Senyum kecut tersungging di bibir Amelia.
Lyla "dipindahkan" keluar dari akademi.
Menurut Siwoo, Lyla kemungkinan adalah musuh atau bagian dari organisasi yang sama dengan Arte tetapi memiliki hubungan yang buruk dengannya.
Akibat konfrontasi antara keduanya, Lyla meninggal.
Arte tampaknya tidak berniat membunuh Siwoo.
…Itulah yang dikatakannya.
Pasti menjadi beban bagi akademi jika insiden terjadi satu per satu.
Melihat bagaimana mereka menutupinya sebagai sebuah "perpindahan."
Ya, itu bukan hal yang tidak bisa dimengerti.
Seorang murid akademi berkhianat menjadi penjahat.
Sekalipun Akademi berhasil melewati insiden monster itu, insiden yang lebih besar terjadi tak lama setelahnya.
Mereka pasti berusaha semaksimal mungkin untuk menutupinya.
"…Kalian semua mendaftar di akademi untuk menjadi pahlawan. Sebagai pahlawan, kalian harus mampu menyelamatkan warga sipil dalam keadaan darurat."
Para siswa setuju dengan kata-kata Claire.
Keselamatan warga sipil adalah prioritas utama.
Itu bukan pernyataan yang salah.
"Kelas besok akan berenang sebagai persiapan pelatihan penyelamatan di air jika terjadi bencana air."
"Oooooh!"
Kelas renang?
Celoteh gembira para pelajar bergema dari mana-mana.
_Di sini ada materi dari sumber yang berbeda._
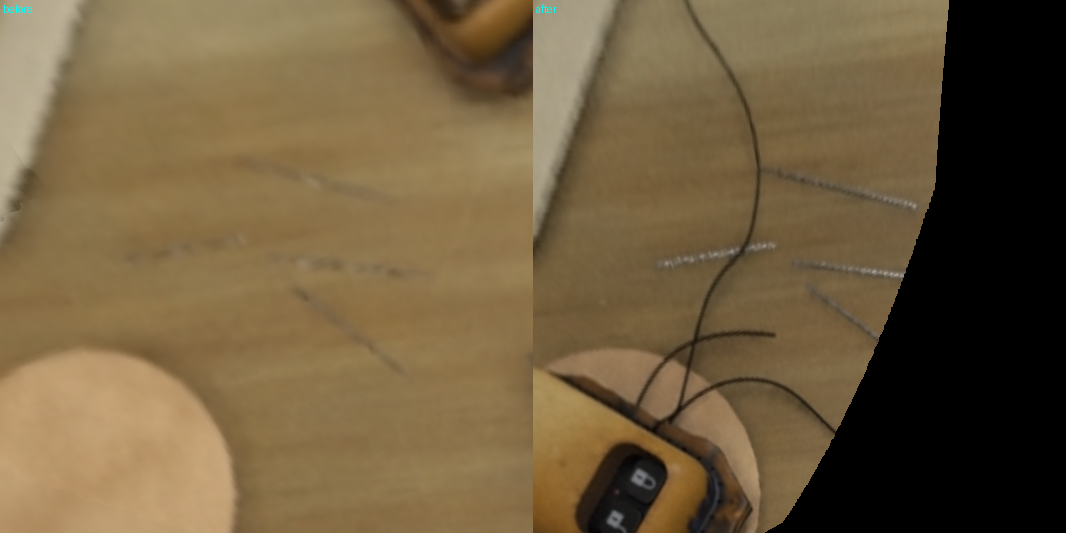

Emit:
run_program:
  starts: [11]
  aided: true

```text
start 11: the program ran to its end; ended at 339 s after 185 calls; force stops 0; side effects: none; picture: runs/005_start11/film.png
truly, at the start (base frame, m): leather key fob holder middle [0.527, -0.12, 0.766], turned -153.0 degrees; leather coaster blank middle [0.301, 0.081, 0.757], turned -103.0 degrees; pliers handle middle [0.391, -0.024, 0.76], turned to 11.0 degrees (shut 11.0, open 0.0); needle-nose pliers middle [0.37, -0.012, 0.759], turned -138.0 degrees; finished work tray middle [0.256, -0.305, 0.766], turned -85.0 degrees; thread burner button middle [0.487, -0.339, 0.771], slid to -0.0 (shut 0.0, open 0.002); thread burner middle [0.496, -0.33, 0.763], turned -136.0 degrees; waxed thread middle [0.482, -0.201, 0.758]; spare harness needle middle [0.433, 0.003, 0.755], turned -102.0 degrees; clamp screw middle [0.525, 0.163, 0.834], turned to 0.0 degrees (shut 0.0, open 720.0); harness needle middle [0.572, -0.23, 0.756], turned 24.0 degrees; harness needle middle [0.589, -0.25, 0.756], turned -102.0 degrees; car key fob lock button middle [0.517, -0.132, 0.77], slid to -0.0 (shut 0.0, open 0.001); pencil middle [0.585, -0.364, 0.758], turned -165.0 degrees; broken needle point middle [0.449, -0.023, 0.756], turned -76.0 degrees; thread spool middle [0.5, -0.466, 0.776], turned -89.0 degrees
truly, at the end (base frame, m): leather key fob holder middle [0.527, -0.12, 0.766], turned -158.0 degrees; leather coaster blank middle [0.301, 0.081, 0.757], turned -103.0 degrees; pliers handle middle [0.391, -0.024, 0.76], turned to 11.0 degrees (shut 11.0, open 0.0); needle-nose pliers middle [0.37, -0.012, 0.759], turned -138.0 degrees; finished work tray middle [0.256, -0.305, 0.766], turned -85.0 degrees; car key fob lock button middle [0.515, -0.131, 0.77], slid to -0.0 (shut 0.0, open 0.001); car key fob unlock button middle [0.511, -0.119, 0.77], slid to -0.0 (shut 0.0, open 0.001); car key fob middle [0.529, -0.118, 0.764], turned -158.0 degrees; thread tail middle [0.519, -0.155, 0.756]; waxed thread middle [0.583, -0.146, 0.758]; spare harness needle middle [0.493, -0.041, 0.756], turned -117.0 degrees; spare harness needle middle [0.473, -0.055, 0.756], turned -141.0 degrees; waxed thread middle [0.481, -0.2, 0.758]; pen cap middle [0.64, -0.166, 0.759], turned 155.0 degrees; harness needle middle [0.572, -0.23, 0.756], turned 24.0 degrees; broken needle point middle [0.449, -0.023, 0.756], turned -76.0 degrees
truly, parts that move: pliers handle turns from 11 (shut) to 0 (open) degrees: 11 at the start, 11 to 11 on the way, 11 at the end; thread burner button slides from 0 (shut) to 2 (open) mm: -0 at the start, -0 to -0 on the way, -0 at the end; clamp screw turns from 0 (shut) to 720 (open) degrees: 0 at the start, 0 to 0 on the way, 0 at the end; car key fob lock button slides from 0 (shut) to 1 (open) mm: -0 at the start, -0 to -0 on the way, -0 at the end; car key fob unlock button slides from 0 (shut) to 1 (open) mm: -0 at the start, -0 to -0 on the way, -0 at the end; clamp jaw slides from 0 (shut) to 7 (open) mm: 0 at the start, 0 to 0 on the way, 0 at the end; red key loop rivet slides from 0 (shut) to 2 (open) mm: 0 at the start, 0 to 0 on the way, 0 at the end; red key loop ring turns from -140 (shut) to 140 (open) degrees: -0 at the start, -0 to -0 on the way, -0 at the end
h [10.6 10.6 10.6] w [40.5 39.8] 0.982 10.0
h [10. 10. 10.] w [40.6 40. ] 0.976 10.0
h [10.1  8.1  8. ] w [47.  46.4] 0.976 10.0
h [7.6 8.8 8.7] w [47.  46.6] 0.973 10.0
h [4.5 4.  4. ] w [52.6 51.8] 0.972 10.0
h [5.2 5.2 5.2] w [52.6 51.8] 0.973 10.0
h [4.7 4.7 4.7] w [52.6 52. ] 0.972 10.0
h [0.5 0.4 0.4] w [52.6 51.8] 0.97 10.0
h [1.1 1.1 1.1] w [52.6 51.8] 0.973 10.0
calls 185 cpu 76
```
Mereka masih berstatus murid dan masih senang bermain air.
Wajar saja jika mereka bersemangat berenang.
"Diam! … Seorang pahlawan harus bisa berenang. Dalam bencana air, bisakah kamu menyebut dirimu pahlawan jika kamu yang diselamatkan?!"
"Tidak, Bu!"
"Baiklah. Datanglah ke kelas besok dengan baju renangmu. Itu saja."
Setelah Claire pergi,
Suara kegembiraan para pelajar mengalir dari mana-mana.
"Berenang, aku menantikannya."
"Ya. Aku penasaran apakah yang kubeli terakhir kali masih muat?"
"Kamu harusnya beli yang baru. Kamu jadi tambah gemuk, ya?"
"…Kamu mau berantem?"
Renang.
Di tengah-tengah obrolan riuh para siswa, Amelia tiba-tiba menyentuh perutnya.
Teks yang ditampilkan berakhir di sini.